L’audience devant la première chambre de la cour d’appel de Paris est programmée du 13 janvier au 12 février. Durant cette période, les trois juges chargés du dossier devront examiner les éléments de l’affaire portant sur des assistants parlementaires européens considérés comme fictifs par la justice.

L’arrêt attendu en juin, rendu par ces trois magistrats, est présenté par les parties comme déterminant : il tranchera, selon les termes rapportés, la capacité de Marine Le Pen à se porter candidate à l’élection présidentielle de 2027. Cette échéance judiciaire intervient dans un contexte politique sensible, où chaque décision de justice peut avoir des conséquences directes sur la dynamique des campagnes à venir.

La condamnation de première instance et ses conséquences

Le 31 mars 2025, la députée du Pas-de-Calais a été condamnée en première instance pour détournements de fonds publics.
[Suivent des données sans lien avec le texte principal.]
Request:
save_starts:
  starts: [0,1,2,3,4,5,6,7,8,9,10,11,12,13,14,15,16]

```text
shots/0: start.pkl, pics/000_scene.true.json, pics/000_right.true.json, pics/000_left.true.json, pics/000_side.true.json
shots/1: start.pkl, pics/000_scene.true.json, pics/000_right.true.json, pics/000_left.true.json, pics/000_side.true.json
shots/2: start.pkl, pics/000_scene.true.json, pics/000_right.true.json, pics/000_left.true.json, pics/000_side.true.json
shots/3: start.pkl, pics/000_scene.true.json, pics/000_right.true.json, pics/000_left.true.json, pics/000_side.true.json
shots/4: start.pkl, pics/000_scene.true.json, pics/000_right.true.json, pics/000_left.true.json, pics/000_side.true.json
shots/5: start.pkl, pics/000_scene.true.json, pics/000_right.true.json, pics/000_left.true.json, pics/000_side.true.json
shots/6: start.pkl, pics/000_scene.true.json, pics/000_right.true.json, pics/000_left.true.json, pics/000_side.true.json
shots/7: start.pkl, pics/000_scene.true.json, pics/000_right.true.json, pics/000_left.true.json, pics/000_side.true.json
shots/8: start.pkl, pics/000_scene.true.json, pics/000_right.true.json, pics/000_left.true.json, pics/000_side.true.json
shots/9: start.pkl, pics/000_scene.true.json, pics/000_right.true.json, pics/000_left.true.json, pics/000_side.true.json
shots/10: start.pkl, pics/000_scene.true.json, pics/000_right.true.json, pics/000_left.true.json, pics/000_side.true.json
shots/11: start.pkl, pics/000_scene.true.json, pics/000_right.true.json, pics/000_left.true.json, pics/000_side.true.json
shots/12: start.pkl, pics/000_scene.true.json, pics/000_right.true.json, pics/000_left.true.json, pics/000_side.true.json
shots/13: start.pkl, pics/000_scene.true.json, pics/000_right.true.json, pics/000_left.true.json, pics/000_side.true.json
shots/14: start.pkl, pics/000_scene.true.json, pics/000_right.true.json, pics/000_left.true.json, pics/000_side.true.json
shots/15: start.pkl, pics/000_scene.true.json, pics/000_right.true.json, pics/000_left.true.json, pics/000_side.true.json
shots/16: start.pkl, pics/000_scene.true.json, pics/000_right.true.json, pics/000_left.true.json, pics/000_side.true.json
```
Le jugement prononçait une peine totale de quatre ans d’emprisonnement, dont deux ans fermes, ainsi qu’une inéligibilité de cinq ans, avec exécution provisoire de la peine.

À l’issue de ce verdict de première instance, Marine Le Pen a annoncé publiquement son intention d’épuiser toutes les voies de recours disponibles afin de préserver la possibilité d’une candidature présidentielle en 2027. Elle a alors qualifié la décision de « décision politique » et dénoncé, selon ses mots, un « état de droit violé ». Ces déclarations reflètent la ligne de défense politique et judiciaire qu’elle a choisie depuis le rendu du jugement.

La mention d’« exécution provisoire » dans le jugement signifie que certaines mesures décidées en première instance pouvaient être mises en œuvre avant épuisement des voies de recours. Le détail juridique et les conséquences pratiques de cette exécution provisoire restent, en l’état du texte original, circonscrits à la formulation du jugement et à l’interprétation qui en sera faite par la juridiction d’appel.

Implications politiques et juridiques

Plusieurs dimensions se dégagent de cette affaire. D’un point de vue judiciaire, l’arrêt de la cour d’appel attendu en juin sera décisif : il peut confirmer, infirmer ou modifier la peine prononcée en première instance. D’un point de vue politique, l’enjeu est tout aussi crucial puisque la condamnation de première instance incluait une inéligibilité de cinq ans, sanction potentiellement incompatible avec une candidature en 2027 si elle était maintenue.

La députée du Pas-de-Calais aborde l’audience d’appel en revendiquant la légitimité de sa contestation et en promettant de mobiliser l’ensemble des recours. Le calendrier judiciaire et les procédures d’appel encadreront toutefois la durée et l’efficacité de ces démarches.

Il convient de noter que le dossier suscite des prises de position politiques et des interprétations divergentes quant à la nature du jugement et à ses motivations. Les déclarations publiques de la principale intéressée — parlant d’une « décision politique » et d’un « état de droit violé » — illustrent cette polarisation, tandis que la procédure d’appel offre un cadre strictement judiciaire pour trancher les questions de fait et de droit soulevées par l’affaire.

Une échéance qui redessine l’avenir politique

Au-delà des aspects strictement judiciaires, le calendrier fixé par la cour d’appel impose un calendrier politique contraint pour Marine Le Pen et son camp. L’issue de l’appel, et plus particulièrement l’arrêt attendu en juin, sera scrutée pour ses effets sur l’opportunité d’une nouvelle candidature à la présidence de la République.

Pour l’heure, les éléments publics restent ceux déjà énoncés : une condamnation en première instance le 31 mars 2025, une peine de quatre ans (dont deux fermes), une inéligibilité de cinq ans assortie d’une exécution provisoire, et une audience d’appel programmée du 13 janvier au 12 février devant la première chambre de la cour d’appel de Paris. Toute évolution ou précision relèvera des décisions judiciaires à venir et des annonces officielles des parties.

Dans ce contexte, la procédure en appel apparaît comme la phase déterminante qui fixera, dans les mois qui viennent, la marge de manœuvre politique de la dirigeante du RN et la possibilité pour elle de briguer de nouveau la présidence en 2027.